You’ve got to think about the impact that one wrong environmental decision can have on your brand and standing in society.

Mikkel Larsen, managing director of Tax and Accounting Policy, DBS Bank

In Southeast Asia, regional events such as the annual haze crisis resulting from rampant deforestation in Indonesia have also led to an increased focus on responsible finance, with pressure mounting on banks and investors to adopt ESG screening.

report released last year by non-profit group WWF (World Wide Fund for Nature), for instance, scored various finance institutions in the region on their ESG performance, and highlighted the need for banks and investors in Southeast Asia to play catch up with international peers.

The Association of Banks in Singapore also released a set of broad guidelines last October for banks in Singapore to incorporate sustainability standards on issues such as deforestation, human rights, and corporate ethics into their lending and business practices.

Banks are expected to integrate ESG criteria into their risk assessment and lending processes and publish them in their annual reports and websites by 2017.

Consumers drive sustainability demand

The growing focus on responsible finance has compelled senior management in companies to look at sustainability more seriously.

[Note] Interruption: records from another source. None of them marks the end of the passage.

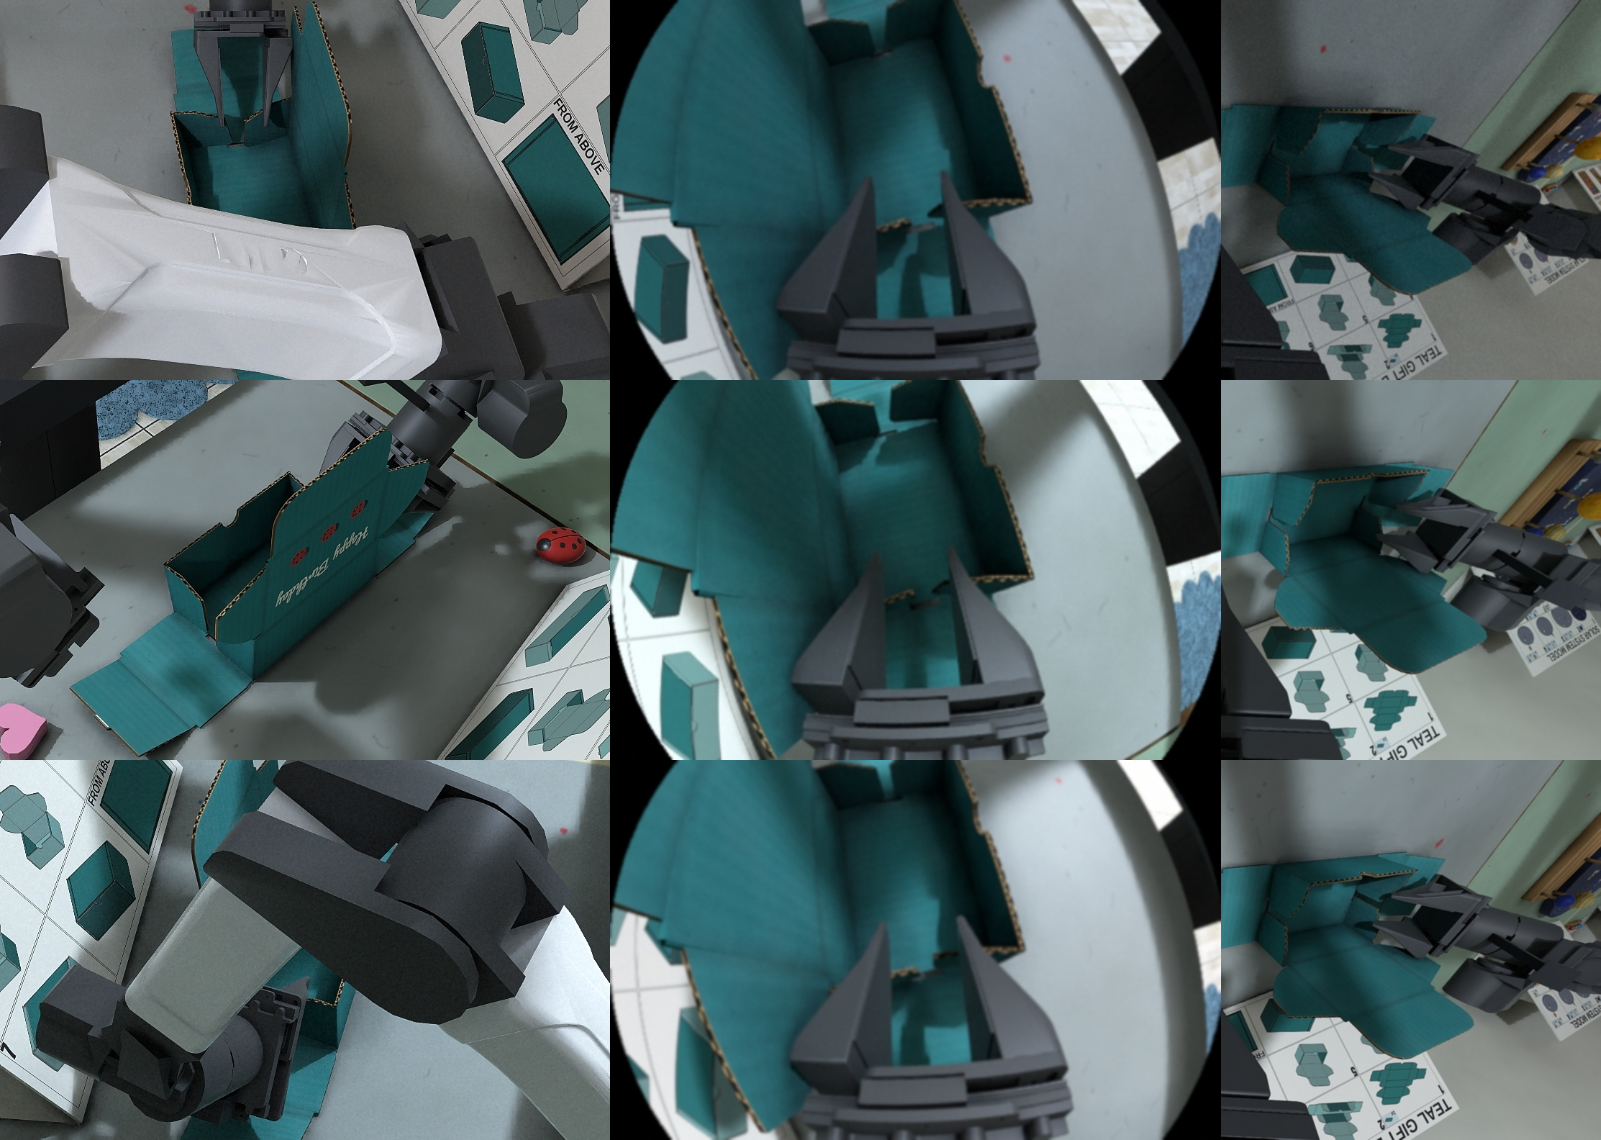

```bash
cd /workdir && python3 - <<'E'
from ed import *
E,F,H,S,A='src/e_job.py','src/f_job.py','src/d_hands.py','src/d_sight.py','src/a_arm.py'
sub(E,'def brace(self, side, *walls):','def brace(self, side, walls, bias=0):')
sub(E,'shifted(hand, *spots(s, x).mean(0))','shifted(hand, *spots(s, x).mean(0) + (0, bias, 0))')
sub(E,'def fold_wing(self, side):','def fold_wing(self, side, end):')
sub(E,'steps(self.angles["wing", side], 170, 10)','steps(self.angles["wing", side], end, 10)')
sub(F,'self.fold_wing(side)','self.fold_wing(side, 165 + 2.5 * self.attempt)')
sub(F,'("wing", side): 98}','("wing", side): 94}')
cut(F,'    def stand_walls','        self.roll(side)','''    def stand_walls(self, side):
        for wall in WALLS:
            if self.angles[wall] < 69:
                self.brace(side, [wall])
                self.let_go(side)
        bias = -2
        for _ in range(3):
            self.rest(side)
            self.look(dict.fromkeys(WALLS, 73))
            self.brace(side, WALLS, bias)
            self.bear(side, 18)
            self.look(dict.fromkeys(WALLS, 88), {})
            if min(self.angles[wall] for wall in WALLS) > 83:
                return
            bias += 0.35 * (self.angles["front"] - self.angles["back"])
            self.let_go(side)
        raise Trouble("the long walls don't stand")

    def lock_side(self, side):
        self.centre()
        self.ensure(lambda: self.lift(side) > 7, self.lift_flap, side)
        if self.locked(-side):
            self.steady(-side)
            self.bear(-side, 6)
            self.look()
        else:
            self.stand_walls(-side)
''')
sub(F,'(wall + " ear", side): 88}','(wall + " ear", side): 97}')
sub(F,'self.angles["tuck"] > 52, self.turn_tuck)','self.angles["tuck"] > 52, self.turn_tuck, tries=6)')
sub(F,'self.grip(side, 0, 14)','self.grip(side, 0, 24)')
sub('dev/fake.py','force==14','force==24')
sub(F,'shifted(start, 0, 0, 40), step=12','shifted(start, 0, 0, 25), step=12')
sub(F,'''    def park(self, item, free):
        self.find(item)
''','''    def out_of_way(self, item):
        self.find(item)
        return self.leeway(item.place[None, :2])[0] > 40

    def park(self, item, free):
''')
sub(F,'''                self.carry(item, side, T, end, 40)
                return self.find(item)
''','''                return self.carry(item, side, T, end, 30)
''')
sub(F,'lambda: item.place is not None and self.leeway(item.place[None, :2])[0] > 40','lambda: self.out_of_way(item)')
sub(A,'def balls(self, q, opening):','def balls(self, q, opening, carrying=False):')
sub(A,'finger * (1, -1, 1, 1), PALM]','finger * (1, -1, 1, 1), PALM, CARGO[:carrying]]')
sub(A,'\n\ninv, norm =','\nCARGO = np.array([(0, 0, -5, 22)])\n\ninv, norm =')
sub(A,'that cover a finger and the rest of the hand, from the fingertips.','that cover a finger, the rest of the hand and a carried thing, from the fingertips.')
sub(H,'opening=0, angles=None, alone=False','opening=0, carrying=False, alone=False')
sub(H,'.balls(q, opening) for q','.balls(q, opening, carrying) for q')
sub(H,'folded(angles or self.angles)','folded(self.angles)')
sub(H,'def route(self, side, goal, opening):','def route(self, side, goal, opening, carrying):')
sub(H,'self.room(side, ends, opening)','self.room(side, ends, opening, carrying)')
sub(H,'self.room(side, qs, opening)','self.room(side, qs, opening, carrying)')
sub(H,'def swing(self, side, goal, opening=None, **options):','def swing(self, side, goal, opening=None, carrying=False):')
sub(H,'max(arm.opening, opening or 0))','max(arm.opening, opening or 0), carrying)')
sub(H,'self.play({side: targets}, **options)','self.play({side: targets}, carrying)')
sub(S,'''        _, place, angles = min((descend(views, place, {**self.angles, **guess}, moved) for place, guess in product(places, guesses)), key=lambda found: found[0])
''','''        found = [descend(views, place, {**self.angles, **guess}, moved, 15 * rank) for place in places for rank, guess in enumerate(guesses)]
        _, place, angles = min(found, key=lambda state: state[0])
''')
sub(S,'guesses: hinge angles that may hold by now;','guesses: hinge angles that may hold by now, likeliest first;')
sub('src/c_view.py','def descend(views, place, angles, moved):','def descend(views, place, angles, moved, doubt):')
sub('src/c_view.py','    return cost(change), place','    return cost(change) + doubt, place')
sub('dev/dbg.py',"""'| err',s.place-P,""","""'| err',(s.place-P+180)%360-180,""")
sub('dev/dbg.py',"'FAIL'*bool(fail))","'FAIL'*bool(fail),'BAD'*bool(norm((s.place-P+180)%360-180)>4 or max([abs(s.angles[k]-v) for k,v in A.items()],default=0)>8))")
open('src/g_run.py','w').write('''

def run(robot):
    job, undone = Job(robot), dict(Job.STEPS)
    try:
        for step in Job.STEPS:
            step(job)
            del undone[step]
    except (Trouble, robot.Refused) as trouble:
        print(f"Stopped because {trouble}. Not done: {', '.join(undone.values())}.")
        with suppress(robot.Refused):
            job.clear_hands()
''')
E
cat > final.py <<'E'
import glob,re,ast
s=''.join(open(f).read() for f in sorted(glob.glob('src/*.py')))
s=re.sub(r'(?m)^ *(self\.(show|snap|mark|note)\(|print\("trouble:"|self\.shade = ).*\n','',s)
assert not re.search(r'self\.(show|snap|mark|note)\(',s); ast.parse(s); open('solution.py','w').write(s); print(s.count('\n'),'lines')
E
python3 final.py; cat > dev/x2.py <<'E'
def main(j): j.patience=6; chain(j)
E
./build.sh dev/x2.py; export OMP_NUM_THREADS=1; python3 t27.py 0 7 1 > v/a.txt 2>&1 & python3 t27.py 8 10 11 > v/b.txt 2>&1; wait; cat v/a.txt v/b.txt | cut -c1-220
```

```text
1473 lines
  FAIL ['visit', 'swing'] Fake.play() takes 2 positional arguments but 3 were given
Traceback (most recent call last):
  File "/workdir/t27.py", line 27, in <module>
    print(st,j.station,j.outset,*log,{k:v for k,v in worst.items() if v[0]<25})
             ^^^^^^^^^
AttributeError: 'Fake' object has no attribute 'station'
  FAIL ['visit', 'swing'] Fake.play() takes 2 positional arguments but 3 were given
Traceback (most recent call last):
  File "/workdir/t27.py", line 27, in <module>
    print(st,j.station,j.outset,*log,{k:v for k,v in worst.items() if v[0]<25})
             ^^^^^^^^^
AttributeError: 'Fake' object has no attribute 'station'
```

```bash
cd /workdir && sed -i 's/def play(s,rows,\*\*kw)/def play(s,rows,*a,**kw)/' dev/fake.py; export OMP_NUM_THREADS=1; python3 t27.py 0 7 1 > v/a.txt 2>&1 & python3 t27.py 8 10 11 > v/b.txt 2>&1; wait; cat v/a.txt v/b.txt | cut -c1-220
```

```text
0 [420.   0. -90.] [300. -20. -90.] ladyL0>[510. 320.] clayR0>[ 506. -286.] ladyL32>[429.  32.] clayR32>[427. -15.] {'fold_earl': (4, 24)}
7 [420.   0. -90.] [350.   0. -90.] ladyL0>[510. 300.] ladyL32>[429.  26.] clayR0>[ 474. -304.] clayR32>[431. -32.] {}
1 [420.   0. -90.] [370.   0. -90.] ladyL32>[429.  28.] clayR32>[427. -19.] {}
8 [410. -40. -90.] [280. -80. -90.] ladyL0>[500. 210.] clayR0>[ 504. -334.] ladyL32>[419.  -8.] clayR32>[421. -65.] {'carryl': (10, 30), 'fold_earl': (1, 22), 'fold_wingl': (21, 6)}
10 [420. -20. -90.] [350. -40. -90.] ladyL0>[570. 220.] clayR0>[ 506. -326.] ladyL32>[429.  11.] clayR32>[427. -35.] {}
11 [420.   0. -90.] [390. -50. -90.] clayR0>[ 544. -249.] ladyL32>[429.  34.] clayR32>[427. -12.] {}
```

And while achieving management buy-in for integrated ESG practices still has a way to go, An said the Singapore Exchange’s implementation of mandatory sustainability reporting for public companies is a step in the right direction.

Starting financial year 2017, more than 800 listed companies in Singapore will be required to publish sustainability reports on a ‘comply or explain’ basis.

The reports will have to cover five specific components, of which management buy-in, the identification of material ESG factors, and targets for the forthcoming year have to be included.

Regulatory guidelines aside, consumers are also a key driver in paving the way for greater adoption of sustainability practices, said the panelists.

“At the beginning, you couldn’t put a price tag on sustainability KPIs,” said An. “Even today, having green features is not the main deciding factor in driving consumer choices, but we are starting to see it move up in priority.”

Olam International, a leading agri-business operating in 65 countries, puts consumer expectations at the centre of its commitment to responsible business, said its senior vice president, Vasanth Subramanian.

Aiming to achieve fully sustainable supply chains by 2020, the business has precise targets and clear expectations of suppliers and the methods of which materials are ethically sourced.

“It’s a lot about what the consumers want and expect,” said Subramanian.

“Consumers are the biggest driver. If they are demanding it, companies will provide the supply. And we are starting to see this more and more,” An added.

Larsen highlighted the ever importance of sustainability, particularly in a climate where nations and corporations can no longer afford to ignore the devastating effects that climate change and unethical practices have on the environment.

“You’ve got to think about the impact that one wrong environmental decision can have on your brand and standing in society,” he said.